The mass cancellations are a means of streamlining Zynga's operations as its engineers, designers, and product teams were spread thin among 35-plus games, which cost the company money it doesn't have.

The full list encompasses some of Zynga's most popular games, most of which were playable via Facebook, and some that were also available on iOS and Android devices.

Shut down 5 December: FishVille, Vampire Wars, Treasure Isle

Shut down 21 December: Montopia

Shut down 30 December: PetVille, Mafia Wars 2

Closed to new players and expected to shut down 14 January: Indiana Jones Adventure World

Pulled from app stores: Mafia Wars Shakedown, Forestville, Mojitomo, Word Scramble Challenge

The changes may not seem like a big deal to those who still have access to Words With Friends or simply shun all social media-based games. But for many, Zynga's decision has been a real loss with a few consumers choosing to boycott all Zynga products as a consequence.

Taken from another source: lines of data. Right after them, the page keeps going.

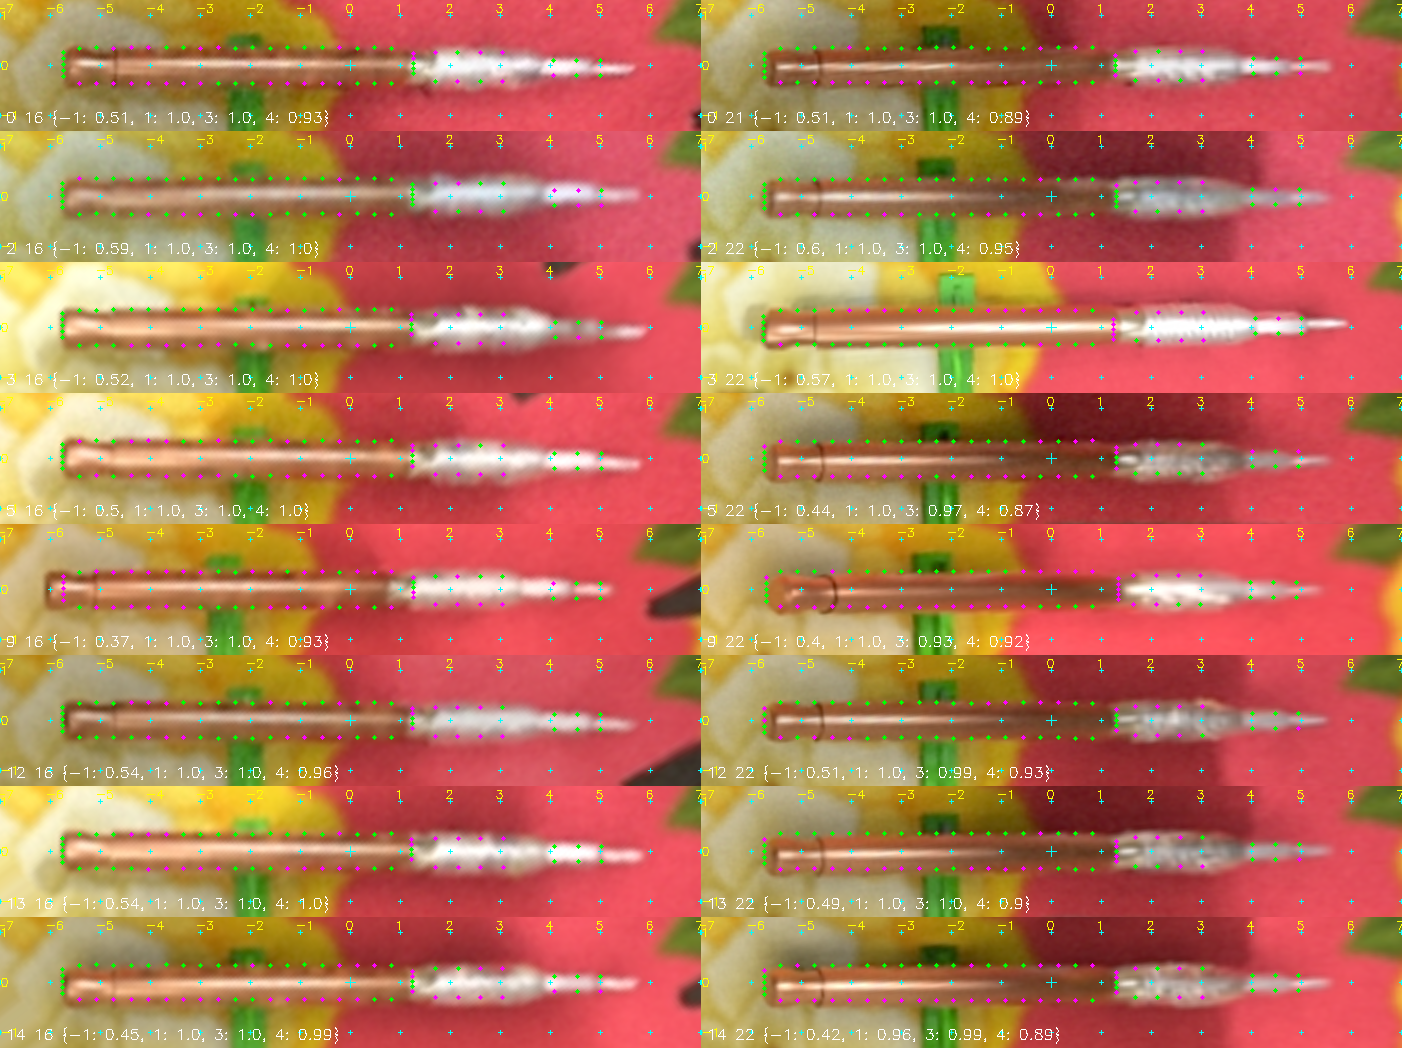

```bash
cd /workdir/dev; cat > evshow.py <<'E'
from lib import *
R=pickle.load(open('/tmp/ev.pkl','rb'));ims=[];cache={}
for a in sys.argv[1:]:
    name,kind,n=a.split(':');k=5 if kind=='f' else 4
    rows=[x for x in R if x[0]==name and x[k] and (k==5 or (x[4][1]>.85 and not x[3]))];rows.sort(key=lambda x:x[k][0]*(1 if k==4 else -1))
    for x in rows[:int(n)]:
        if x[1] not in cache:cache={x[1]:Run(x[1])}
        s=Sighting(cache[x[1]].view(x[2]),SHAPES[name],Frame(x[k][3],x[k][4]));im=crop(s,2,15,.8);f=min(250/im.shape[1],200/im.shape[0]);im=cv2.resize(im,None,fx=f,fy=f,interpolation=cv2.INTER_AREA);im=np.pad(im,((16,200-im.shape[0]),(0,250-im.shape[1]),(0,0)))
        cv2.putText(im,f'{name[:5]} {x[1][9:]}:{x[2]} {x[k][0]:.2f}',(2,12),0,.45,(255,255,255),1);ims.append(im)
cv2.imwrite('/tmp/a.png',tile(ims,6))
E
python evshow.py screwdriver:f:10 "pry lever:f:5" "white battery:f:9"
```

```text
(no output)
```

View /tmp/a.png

Those looking for a replacement can still turn to other popular Zynga games, like Farmville 2, The Ville, Words With Friends, and Zynga Poker.

It's no surprise that game maker Zynga is shuttering a number of its titles, following the dismal year the company has had. In January, the company was accused of ripping off two separate games. By April, it reported a total $85.4 million (£52.3 million) loss, the possible impetus for twin shareholder lawsuits that accused Zynga of failing to warn stockholders about declining revenue.

In early August, Electronic Arts put Zynga in its crosshairs, suing the gaming company for copyright infringement. Days later, chief operating officer John Schappert resigned, leaving the company with another bleak quarterly net loss.

Layoffs and office closures ended October, while Zynga announced recently that its Japanese operations will shutter by the end of January.